I noticed that EdgeImpulse has two MobileNetV2 architecture settings, the one with weights for alpha 0.1 and for alpha 0.35. However in the documentation it is stated that it is possible to get the models with alpha 0.05 aswell. It is stated in FOMO documentation that the smallest version of FOMO (96x96 grayscale input, MobileNetV2 0.05 alpha) runs in <100KB RAM, however when I try to set the alpha in expert mode to 0.05 and train the model, I get the exact same inference time, peak ram usage and flash usage as with alpha 0.1. Did I set the alpha incorrectly? The weights I used are from MobileNetV2 arcitecture:
WEIGHTS_PATH = ‘./transfer-learning-weights/edgeimpulse/MobileNetV2.0_05.96x96.grayscale.bsize_64.lr_0_05.epoch_334.val_loss_4.53.hdf5’
Thank you in advance!
Great point! TL;DR is that alpha=0.1 and 0.05 give the same result, I’ll explain why…
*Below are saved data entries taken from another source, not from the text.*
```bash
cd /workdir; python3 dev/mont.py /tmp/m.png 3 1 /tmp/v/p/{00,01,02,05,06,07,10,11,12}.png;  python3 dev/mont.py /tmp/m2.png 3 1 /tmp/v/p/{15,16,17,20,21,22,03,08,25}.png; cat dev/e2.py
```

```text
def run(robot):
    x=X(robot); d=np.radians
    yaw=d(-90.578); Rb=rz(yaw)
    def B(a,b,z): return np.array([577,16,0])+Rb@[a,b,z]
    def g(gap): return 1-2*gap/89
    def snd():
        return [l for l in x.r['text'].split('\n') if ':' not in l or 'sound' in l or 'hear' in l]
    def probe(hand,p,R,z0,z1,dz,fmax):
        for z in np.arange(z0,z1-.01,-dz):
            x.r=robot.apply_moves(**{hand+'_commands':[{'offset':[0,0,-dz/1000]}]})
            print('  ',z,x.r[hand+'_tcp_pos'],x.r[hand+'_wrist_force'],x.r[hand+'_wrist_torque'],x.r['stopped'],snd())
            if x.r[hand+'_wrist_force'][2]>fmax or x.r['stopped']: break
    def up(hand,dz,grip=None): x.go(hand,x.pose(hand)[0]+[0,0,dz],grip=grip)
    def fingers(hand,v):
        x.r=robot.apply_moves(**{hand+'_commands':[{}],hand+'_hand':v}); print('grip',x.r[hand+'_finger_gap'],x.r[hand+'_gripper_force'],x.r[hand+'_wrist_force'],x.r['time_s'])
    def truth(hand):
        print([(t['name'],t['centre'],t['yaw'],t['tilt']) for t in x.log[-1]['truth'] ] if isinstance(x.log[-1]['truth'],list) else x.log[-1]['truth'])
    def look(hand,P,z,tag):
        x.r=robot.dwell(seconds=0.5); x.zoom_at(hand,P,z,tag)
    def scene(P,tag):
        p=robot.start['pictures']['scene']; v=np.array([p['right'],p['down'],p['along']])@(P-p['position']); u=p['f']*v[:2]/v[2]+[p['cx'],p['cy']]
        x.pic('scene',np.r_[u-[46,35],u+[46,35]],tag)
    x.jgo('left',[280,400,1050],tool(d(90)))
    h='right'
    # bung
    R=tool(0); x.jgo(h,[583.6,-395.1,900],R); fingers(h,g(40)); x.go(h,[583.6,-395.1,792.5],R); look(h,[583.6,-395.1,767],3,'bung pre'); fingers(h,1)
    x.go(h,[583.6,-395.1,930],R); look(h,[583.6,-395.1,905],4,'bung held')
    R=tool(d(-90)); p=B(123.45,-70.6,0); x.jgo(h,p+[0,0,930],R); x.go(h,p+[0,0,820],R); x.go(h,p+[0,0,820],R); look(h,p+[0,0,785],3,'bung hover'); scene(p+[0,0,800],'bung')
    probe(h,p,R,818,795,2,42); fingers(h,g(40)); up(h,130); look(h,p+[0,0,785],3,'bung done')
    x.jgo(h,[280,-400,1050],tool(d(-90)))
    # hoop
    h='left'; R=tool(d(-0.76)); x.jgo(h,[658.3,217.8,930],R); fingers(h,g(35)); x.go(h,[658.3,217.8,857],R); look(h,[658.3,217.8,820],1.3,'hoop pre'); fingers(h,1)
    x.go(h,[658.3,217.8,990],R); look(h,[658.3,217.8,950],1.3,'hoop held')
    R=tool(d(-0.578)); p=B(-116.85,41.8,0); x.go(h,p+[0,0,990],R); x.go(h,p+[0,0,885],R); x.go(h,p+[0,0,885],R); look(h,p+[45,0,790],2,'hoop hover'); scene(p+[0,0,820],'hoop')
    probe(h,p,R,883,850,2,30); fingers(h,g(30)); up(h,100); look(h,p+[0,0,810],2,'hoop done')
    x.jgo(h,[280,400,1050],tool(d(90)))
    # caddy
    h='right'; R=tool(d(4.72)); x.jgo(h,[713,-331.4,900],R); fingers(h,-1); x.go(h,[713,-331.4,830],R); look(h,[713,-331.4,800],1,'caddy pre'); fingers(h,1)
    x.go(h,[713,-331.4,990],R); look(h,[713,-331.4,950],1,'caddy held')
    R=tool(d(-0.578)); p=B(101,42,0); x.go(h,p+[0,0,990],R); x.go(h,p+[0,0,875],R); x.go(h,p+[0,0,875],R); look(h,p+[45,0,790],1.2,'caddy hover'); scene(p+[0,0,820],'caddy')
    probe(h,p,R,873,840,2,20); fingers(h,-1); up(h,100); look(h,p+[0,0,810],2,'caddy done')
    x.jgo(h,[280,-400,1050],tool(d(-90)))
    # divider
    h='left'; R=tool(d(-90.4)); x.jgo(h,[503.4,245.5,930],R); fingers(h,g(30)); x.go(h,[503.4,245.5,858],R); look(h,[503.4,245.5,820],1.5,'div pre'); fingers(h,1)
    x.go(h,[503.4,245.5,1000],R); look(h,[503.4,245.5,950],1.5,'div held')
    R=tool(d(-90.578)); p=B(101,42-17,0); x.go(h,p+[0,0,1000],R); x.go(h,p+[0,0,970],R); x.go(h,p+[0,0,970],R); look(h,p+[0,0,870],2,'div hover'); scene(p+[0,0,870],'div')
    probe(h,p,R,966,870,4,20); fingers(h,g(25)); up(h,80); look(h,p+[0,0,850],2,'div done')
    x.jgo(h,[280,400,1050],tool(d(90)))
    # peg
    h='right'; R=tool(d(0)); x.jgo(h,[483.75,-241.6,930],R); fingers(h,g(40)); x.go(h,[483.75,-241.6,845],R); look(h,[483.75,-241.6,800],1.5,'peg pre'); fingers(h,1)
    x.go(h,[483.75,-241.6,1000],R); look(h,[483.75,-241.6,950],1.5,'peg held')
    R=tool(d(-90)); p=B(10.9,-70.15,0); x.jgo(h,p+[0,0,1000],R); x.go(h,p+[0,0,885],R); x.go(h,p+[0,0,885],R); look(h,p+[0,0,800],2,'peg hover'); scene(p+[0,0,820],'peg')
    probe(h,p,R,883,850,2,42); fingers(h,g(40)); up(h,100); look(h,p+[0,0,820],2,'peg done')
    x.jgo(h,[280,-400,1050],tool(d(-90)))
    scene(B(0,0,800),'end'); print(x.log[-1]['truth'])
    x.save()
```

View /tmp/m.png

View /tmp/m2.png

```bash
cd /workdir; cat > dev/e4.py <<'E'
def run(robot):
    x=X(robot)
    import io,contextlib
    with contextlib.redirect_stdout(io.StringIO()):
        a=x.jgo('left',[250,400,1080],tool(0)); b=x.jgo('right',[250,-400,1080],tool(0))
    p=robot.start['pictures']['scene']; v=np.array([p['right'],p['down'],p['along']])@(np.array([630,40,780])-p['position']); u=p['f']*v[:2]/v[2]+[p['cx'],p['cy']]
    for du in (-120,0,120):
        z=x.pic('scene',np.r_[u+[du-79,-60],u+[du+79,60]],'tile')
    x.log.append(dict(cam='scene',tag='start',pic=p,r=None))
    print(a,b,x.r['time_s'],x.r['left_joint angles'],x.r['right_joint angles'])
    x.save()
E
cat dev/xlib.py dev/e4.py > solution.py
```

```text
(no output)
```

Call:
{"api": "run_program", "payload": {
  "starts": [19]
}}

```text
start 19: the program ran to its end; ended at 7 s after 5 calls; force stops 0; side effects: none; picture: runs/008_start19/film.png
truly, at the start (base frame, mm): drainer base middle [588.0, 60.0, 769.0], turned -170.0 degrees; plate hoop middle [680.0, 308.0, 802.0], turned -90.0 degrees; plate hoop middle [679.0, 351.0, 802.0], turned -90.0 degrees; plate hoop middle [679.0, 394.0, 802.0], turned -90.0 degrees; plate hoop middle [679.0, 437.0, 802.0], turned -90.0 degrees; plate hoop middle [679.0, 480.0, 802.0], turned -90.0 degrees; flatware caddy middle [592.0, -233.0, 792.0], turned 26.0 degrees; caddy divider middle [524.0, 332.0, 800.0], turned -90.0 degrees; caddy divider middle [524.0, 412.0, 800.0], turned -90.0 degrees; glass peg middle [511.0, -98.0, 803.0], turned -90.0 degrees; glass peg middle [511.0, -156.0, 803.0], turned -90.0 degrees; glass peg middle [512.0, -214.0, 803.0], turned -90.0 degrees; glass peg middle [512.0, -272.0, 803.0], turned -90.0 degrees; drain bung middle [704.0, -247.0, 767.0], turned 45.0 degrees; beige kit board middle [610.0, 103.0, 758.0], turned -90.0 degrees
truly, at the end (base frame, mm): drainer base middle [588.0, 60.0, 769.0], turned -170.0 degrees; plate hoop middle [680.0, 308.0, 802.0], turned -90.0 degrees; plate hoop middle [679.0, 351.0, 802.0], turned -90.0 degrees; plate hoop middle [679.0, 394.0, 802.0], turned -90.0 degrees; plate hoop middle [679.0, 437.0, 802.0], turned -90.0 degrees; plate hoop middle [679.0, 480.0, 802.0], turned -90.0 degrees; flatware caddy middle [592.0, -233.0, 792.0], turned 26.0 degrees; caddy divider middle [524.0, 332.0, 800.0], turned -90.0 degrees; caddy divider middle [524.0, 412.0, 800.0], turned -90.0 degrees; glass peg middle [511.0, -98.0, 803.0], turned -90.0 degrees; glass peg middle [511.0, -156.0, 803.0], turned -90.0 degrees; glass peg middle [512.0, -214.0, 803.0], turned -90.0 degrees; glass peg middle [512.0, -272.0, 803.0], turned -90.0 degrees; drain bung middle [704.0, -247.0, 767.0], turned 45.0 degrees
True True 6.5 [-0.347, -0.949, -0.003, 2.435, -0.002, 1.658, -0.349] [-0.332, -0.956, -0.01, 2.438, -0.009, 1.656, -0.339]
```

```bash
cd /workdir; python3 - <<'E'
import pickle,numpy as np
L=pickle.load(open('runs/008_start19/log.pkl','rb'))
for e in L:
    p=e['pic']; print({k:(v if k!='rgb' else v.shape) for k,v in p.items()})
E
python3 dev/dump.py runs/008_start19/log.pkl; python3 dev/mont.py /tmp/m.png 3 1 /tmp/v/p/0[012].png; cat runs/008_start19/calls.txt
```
The alpha parameter controls the channel depth across the MobileNet, the higher the alpha, the more channels each block has.
Additionally we don’t use the entire MobileNet for FOMO, we instead cut near the top so we’re only using part of it (see the cut point section of the docs ). By default we cut at
If compare the shapes of the feature maps at the start of the MobileNet, at this cut point, and the end of the MobileNet (
block_16_project_BN) for different alphas we see the following…
alpha | input | at block_6 | at block_16
0.35 | (320, 320, 3) | (40, 40, 96) | (10, 10, 112)
0.1 | (320, 320, 3) | (40, 40, 48) | (10, 10, 32)
0.05 | (320, 320, 3) | (40, 40, 48) | (10, 10, 16)
So even though the full MobileNet alpha=0.05 is smaller it turns out at the cut point we take it the truncated network is the same for alpha=0.1 or 0.05
Sorry for the confusion, we’ll update the docs to describe this and just reference 0.1
thank for your clarification of the architecture. However, I still don’t understand why I get model size of around 235 kB RAM when using MobileNetV2 with multiplier 0.1 for cortex M4, while in the documentation RAM less than 100 kB with 10 fps inference is stated. Is there another way that was used to reduce the model size?